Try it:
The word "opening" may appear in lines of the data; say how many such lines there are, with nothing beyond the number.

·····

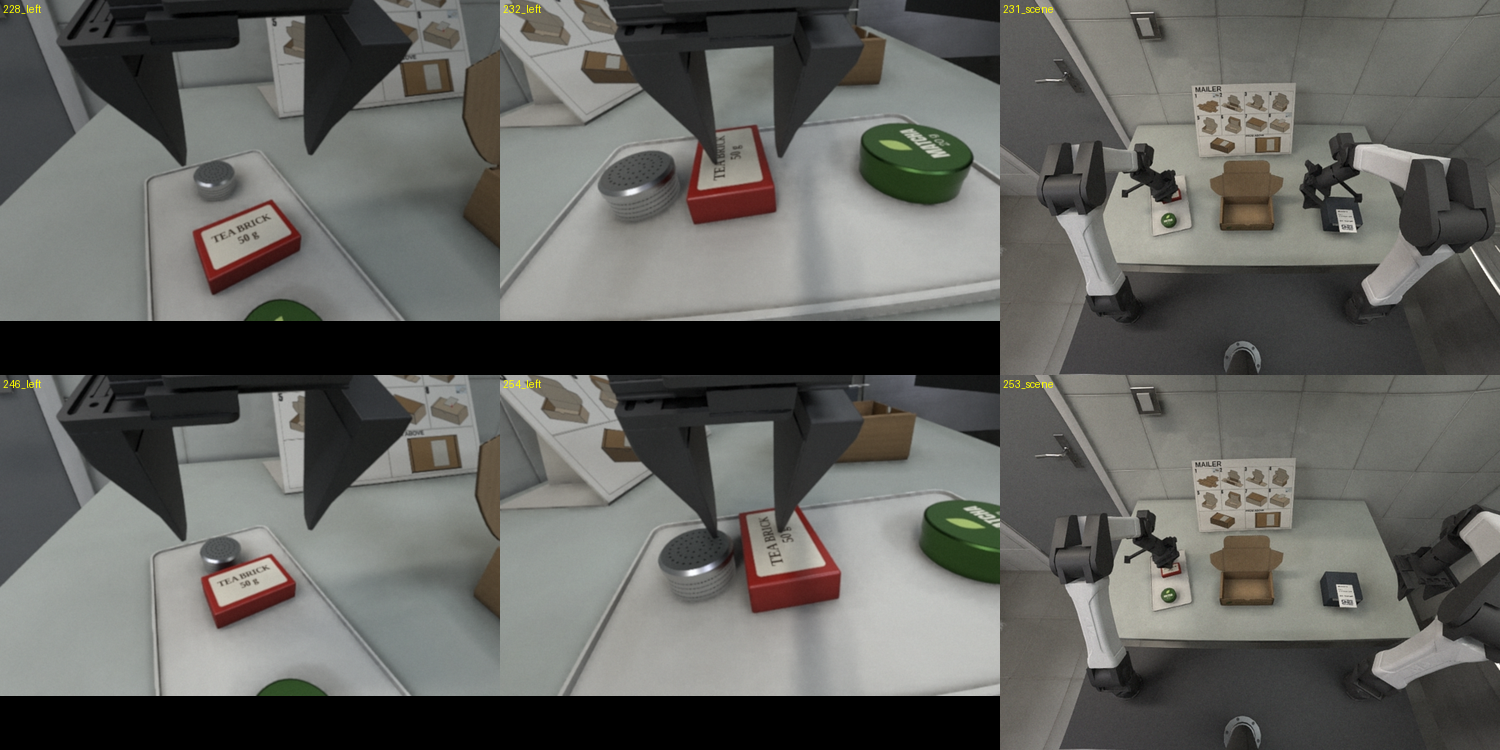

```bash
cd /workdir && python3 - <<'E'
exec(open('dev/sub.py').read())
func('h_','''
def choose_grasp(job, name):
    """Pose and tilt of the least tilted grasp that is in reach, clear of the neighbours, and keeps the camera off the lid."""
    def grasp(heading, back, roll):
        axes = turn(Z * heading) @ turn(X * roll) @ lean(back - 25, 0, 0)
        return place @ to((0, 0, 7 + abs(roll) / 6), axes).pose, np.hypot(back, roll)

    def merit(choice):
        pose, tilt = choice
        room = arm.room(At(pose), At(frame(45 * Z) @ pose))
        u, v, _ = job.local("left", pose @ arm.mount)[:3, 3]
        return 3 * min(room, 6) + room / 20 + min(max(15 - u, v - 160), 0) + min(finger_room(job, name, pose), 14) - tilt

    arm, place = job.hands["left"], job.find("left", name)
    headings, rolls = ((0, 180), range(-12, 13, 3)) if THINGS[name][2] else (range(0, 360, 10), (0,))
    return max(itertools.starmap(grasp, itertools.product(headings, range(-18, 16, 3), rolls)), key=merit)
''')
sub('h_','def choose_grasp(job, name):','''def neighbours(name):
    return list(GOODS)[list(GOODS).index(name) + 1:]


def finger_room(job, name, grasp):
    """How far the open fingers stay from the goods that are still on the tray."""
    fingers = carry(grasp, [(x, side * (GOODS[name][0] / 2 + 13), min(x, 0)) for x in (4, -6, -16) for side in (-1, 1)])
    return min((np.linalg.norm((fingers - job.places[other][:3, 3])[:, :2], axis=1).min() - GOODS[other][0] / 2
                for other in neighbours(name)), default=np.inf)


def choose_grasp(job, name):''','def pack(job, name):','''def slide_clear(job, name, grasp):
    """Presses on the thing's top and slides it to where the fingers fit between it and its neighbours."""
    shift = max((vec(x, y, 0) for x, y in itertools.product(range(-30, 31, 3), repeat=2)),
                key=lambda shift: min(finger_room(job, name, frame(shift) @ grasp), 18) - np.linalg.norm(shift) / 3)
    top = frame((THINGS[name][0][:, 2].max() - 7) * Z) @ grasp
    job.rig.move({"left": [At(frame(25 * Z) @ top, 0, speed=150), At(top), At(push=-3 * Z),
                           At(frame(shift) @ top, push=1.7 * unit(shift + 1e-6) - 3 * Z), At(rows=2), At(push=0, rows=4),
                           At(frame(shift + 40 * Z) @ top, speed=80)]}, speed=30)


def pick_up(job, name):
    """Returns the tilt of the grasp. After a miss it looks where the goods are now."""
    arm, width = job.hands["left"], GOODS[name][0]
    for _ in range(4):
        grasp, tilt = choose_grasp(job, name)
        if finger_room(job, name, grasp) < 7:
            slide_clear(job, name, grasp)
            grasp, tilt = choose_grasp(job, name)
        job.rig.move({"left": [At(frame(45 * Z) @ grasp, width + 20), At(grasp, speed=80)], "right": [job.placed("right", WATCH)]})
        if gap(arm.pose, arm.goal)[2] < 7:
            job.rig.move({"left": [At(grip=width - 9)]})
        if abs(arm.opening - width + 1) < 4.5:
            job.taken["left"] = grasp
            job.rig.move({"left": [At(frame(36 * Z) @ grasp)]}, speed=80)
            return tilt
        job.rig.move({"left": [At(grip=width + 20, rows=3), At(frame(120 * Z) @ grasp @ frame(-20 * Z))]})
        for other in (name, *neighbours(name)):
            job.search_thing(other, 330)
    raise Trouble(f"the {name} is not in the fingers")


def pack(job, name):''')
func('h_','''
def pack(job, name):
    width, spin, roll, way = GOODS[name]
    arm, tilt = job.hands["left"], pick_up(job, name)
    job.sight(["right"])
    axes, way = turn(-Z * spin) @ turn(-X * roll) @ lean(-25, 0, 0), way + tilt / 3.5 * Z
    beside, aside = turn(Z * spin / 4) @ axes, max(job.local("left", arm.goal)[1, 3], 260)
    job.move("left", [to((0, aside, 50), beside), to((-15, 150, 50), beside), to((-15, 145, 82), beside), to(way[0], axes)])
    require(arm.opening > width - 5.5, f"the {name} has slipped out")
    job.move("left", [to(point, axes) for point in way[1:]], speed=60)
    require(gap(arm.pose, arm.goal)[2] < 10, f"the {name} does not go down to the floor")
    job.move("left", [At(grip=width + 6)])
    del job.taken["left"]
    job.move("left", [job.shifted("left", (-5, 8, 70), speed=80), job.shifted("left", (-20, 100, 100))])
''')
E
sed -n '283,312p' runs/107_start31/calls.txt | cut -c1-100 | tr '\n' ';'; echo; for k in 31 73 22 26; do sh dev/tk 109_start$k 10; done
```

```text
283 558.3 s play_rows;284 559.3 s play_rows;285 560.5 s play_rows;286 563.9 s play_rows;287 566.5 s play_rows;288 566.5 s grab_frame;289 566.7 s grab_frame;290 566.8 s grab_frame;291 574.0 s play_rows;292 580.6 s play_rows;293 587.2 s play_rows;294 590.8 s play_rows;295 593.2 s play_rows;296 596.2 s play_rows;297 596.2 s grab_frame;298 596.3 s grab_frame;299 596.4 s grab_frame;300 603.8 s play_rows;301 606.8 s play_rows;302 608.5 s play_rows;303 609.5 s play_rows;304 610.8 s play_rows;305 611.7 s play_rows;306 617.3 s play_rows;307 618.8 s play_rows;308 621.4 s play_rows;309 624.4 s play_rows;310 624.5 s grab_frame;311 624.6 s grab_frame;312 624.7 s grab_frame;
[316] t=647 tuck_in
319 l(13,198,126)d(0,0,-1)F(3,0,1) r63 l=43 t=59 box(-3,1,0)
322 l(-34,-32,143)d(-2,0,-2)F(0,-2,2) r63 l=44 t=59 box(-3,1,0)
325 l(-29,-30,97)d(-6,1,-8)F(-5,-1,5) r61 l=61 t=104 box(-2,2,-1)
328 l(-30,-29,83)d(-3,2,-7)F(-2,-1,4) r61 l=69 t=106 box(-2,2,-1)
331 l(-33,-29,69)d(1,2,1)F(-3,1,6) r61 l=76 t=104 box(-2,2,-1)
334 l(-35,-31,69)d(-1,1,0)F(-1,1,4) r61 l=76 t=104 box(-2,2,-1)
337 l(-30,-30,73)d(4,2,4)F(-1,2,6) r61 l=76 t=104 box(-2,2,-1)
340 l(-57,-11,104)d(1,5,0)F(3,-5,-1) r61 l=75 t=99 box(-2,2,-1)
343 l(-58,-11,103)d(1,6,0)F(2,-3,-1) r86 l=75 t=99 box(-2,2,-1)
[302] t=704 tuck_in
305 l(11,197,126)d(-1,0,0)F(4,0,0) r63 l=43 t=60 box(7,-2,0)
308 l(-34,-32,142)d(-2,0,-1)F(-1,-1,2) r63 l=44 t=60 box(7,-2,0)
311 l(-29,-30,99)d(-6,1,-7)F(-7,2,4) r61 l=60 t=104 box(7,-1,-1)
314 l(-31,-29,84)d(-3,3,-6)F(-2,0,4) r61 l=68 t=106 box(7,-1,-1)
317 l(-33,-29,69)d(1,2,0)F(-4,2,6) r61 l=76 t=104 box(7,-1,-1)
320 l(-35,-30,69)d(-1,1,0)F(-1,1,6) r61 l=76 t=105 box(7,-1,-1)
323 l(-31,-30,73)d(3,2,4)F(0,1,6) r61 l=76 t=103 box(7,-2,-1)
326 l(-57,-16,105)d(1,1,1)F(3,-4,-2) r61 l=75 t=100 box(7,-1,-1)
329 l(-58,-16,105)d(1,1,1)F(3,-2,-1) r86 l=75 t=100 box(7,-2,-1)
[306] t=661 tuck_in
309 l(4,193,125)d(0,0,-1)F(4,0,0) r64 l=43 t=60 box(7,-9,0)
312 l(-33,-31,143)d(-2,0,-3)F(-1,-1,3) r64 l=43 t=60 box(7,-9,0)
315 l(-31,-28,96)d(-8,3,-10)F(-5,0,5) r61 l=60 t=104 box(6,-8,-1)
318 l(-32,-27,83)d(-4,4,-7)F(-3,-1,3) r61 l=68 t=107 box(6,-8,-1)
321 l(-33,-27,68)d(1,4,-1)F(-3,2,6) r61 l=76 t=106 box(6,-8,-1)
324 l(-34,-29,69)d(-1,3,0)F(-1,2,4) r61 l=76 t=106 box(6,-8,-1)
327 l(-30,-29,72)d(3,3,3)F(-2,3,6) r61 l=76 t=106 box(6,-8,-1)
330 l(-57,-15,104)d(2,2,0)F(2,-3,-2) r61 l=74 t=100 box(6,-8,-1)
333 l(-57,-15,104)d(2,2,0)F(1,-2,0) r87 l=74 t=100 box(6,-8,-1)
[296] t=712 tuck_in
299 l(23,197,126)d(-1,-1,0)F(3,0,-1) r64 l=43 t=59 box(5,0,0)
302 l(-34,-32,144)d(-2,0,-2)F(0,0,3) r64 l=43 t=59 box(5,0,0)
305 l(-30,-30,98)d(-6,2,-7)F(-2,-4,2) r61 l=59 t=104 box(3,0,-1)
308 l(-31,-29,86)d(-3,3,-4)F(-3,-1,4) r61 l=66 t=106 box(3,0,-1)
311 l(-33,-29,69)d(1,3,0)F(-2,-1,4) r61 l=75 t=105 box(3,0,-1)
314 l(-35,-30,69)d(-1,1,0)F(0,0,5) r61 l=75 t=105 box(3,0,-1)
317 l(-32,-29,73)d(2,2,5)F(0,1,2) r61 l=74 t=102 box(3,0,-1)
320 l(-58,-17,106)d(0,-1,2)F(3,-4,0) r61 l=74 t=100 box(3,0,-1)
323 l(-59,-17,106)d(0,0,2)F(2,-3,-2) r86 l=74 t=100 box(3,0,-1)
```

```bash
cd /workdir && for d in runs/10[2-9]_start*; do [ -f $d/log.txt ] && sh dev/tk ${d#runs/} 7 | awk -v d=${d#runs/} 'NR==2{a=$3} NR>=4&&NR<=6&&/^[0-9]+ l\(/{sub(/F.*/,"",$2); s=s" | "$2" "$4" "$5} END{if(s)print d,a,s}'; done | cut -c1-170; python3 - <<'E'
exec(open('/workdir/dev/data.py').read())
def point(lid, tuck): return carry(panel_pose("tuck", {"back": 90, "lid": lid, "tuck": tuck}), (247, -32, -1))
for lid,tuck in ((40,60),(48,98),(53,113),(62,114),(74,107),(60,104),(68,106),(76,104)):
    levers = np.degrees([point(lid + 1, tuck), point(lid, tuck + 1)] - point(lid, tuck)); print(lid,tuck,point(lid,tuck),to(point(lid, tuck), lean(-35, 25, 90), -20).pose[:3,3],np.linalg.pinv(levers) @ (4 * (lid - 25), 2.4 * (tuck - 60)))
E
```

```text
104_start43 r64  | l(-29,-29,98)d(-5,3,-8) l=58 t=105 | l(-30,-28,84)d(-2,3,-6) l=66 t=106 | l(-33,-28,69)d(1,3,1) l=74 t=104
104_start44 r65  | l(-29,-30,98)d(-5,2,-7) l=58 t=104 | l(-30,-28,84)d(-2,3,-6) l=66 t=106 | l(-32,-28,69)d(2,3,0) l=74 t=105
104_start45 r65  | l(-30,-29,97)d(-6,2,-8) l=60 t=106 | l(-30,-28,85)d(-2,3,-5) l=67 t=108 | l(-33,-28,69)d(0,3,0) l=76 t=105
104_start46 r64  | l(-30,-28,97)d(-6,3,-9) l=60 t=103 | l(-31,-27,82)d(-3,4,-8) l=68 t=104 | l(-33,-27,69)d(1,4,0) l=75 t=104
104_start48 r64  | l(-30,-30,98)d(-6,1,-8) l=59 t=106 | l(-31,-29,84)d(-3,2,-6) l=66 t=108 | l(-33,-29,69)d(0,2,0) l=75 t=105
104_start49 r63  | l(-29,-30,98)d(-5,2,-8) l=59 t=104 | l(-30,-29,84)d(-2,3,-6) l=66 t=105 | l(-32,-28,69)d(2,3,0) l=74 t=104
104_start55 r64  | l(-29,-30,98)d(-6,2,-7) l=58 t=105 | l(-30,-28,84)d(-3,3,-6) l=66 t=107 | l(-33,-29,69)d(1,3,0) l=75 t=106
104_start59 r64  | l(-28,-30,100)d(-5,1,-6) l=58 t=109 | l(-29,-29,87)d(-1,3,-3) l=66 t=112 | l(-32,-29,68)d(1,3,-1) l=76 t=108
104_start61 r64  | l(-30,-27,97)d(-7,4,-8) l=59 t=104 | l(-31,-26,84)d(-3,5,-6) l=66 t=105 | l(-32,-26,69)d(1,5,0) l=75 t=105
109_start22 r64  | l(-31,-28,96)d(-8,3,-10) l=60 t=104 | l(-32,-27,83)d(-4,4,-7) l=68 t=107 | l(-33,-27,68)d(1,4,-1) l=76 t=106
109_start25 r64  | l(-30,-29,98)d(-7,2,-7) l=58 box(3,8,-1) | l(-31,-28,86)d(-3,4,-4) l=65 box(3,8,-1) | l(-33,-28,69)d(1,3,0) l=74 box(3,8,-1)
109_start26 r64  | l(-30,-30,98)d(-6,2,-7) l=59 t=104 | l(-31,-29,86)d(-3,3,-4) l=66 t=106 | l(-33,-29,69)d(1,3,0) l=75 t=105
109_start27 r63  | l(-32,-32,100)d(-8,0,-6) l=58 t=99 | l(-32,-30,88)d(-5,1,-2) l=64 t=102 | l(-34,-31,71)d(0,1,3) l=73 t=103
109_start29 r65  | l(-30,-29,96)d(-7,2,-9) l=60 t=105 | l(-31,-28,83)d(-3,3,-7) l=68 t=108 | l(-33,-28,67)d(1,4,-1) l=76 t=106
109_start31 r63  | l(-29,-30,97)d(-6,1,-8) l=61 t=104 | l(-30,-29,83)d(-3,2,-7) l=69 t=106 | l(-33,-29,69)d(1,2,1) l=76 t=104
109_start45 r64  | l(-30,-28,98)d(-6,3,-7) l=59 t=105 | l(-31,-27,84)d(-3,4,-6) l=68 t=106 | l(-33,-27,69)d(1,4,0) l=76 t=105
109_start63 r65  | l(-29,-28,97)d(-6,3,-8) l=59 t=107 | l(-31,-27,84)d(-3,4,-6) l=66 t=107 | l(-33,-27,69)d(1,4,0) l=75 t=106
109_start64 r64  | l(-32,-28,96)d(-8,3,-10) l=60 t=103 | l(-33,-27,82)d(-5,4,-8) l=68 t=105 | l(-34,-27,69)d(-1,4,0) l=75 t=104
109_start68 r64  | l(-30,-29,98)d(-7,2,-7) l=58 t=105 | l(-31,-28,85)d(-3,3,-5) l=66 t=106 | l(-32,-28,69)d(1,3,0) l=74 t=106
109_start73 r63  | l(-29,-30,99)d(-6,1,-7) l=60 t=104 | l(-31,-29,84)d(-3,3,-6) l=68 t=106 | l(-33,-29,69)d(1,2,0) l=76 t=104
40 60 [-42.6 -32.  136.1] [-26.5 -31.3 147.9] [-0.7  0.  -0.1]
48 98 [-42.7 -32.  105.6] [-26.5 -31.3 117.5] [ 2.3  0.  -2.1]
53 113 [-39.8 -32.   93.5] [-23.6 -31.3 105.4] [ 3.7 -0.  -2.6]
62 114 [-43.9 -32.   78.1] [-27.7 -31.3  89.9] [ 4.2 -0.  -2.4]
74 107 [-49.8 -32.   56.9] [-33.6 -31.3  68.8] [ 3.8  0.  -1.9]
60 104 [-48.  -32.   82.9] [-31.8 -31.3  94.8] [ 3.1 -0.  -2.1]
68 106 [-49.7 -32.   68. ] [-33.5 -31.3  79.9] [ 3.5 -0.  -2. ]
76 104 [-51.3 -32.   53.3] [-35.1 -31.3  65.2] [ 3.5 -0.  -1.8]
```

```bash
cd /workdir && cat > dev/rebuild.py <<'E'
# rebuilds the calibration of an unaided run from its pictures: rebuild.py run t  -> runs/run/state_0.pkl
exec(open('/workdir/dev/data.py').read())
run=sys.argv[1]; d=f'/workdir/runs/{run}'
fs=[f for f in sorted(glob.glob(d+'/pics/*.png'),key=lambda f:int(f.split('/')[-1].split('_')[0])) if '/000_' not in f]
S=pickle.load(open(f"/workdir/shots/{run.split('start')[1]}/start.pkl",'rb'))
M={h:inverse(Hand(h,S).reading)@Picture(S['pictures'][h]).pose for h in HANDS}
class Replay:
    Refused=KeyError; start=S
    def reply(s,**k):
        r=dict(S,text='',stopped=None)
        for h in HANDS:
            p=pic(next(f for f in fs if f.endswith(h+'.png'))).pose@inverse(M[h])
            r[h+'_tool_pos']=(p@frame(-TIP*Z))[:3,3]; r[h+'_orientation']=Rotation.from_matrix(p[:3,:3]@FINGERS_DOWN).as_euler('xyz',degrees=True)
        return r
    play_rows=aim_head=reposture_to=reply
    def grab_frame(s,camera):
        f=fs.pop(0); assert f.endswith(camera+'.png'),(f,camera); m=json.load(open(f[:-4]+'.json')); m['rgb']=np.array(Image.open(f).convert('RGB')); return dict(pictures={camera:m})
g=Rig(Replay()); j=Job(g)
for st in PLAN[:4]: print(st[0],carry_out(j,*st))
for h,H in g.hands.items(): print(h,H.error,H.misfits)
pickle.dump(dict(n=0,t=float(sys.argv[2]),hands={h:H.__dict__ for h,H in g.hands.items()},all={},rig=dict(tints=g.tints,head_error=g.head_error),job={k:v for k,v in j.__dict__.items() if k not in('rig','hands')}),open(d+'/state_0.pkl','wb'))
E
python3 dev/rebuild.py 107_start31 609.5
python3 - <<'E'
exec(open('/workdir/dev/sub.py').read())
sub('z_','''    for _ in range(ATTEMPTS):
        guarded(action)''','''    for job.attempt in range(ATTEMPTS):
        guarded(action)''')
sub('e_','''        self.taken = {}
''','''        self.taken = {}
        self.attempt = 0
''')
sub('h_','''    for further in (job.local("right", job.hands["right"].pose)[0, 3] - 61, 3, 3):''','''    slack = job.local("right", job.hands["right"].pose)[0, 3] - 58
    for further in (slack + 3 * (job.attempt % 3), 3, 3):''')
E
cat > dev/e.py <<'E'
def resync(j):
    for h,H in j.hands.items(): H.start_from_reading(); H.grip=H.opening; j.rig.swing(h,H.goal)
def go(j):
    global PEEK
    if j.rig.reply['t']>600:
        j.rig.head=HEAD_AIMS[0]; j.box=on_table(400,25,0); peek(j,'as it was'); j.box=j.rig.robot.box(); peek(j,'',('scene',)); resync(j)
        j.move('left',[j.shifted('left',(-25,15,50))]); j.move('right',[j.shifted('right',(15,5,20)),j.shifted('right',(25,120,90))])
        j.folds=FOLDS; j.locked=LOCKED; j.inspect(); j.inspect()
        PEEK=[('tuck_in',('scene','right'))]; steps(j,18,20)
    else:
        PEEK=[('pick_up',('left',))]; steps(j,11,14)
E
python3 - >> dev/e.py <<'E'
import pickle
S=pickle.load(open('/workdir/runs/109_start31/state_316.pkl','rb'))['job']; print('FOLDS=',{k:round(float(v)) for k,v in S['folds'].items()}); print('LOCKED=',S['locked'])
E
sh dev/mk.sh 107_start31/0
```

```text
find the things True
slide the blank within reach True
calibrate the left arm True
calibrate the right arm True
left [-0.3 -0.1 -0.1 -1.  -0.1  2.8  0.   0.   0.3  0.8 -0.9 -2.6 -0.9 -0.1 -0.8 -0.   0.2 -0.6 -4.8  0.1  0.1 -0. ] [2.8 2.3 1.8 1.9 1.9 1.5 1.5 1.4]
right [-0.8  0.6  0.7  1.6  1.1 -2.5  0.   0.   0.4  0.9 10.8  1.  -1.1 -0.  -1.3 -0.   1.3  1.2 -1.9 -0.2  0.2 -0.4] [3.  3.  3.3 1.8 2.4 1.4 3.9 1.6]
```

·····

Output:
3